“Technically, she left them with me.”
“Then you should be the one to get in trouble for exposing them to bad influences.”
I snort, but he’s not wrong. I’m sure I’ll catch hell for it too. Not that Dan and I didn’t talk to the kids extensively about how climbing isn’t something to do alone, and how they should only practice here in the gym with supervision or with their mother or father at a real climbing facility.
“They’re here!” Jeremiah squeals, and falls from a height, nearly landing on his little sister.
Only a moment later, I hear the car wheels on gravel, and we barely manage to get the kids’ coats on, and ours too, before they burst out to race for their parents. Well, Jeremiah races. Sarah Kate runs and falls and runs and falls, until I scoop her up and carry her the rest of the way.
Dan limps along behind me, but he’s making really good progress. Not good enough for Peggy Jo, though. She bounds from the car and jogs over with her arms outstretched. She’s got Dan clutched to her chest before Jeremiah even reaches Leenie, and before my dad has his car door open and hauls himself out.
I hand Sarah Kate off to Martin and round the car. My dad’s arms feel so familiar, and his scent is exactly the same as ever—Old Spice cologne. I’m a child again held tight to his chest, and I squeeze him extra hard.
Eventually, he pulls away and reaches out to touch my hair. “Well, look at you.” He shakes his head. “Never thought I’d see the day.”
“It was a mistake,” I tell him, wrinkling my nose.
“Was it? Alright. Well, it’s reversible, son. Hair grows. Don’t let it get you down.” He slaps my shoulder, and his eyes stray over to where Dan is submitting to Peggy Jo’s hugs and kisses like a confused puppy. Big eyes. Baffled expression. Awkward pats of Peggy Jo’s back.
Hilarious.
I chuckle, and my dad looks over at me. He nods his head. “Good,” he says.
I furrow my brows to show my confusion.
“You’re in love with him. I just thought you better be if you’re gonna put up with his shenanigans.”
“I am,” I murmur, and I lift my hand for him to see the ring. “I’m gonna marry him, Dad.”
“Lawdy me,” he says softly, all the Appalachian sweetness of him rolling off in the words. I feel like I could wrap them over my shoulders like a blanket and be forever warm. “Wish your mama could see that.”
“Me too.”
He clears his throat, breaks free of whatever bubble of intimacy we’ve been standing in for a moment, and calls out to Martin. “Pop the trunk. I’ll get the luggage out.”
I tilt my head. “I thought you were staying in town.”

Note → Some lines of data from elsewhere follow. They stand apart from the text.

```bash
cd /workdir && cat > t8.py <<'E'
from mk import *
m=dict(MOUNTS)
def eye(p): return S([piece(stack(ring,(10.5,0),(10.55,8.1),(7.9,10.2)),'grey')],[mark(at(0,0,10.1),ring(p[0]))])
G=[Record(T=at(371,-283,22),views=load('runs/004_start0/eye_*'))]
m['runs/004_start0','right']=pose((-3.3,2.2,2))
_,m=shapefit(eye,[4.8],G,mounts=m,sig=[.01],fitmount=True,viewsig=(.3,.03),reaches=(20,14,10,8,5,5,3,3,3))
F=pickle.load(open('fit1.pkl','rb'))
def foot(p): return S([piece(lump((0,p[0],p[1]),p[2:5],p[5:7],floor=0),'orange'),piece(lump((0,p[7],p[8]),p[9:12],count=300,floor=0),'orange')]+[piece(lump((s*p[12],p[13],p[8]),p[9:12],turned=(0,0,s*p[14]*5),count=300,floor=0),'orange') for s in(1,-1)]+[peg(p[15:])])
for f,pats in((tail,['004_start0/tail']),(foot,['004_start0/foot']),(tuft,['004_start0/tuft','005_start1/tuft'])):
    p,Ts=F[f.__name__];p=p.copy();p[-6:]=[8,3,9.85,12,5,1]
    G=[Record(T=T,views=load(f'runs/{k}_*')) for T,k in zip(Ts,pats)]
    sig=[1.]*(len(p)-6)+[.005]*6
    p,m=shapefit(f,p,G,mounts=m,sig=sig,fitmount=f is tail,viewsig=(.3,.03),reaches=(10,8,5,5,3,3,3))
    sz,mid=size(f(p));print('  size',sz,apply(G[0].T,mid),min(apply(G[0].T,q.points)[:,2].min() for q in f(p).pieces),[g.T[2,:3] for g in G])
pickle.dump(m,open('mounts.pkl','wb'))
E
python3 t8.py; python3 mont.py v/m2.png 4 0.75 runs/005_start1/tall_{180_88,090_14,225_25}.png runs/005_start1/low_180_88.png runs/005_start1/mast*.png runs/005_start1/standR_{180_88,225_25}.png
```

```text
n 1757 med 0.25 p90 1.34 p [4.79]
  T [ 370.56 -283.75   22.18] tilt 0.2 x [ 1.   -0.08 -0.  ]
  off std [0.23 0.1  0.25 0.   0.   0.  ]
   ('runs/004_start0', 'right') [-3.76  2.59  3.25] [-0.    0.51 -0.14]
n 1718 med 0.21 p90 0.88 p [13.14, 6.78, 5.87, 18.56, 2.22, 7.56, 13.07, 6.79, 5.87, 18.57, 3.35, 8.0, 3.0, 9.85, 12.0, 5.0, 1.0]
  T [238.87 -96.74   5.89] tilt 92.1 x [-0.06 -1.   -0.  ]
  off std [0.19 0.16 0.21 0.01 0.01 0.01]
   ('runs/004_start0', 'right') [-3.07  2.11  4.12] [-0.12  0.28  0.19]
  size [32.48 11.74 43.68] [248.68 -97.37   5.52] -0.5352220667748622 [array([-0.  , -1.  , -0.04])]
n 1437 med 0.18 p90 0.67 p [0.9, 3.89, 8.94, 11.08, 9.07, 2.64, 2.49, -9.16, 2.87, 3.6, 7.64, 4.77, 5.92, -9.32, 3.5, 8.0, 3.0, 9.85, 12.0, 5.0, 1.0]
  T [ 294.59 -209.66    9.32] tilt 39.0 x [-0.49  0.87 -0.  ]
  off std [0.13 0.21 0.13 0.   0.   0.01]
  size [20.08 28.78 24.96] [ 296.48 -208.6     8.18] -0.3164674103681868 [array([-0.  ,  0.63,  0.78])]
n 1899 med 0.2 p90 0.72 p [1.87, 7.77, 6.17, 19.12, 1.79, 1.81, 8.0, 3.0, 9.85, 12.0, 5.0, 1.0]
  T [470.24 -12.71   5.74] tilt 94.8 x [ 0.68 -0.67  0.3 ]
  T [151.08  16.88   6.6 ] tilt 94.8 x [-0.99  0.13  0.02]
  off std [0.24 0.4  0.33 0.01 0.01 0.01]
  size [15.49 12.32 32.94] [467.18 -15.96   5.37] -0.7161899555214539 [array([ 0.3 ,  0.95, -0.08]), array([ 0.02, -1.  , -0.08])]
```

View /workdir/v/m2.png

“I thought I was too, but Peggy Jo here wouldn’t hear of it. She says she has a perfectly good pull-out sofa, and she offered for me to use it.”
“Really? A pull-out sofa…” I blink. “I didn’t know it pulled out.”
“Yeah, and it’s a lot cheaper than a hotel.”
I start to argue, thinking that surely at his age a pullout sofa—which…what? where?—is going to be more uncomfortable than the financial savings are worth.
But just at that moment, Leenie grabs my arm and steers me away toward the house as Martin and Dad start to take Peggy Jo’s and his luggage in.
“Don’t mess this up.”
“Mess what up?”
“This. Between these two.”
“What are you talking about?”
“They had the same connecting flight from Dallas-Fort Worth and spent a long layover there together. I don’t know what the airline attendants put in their water, but Uncle Buck is smitten and Peggy Jo’s a relentless flirt. Who knew?”
I blink as Peggy Jo rushes over and tries to wrangle a bag from my father. He doesn’t concede, saying gallantly that he’ll carry it all, and that a lady shouldn’t take on burdens like that.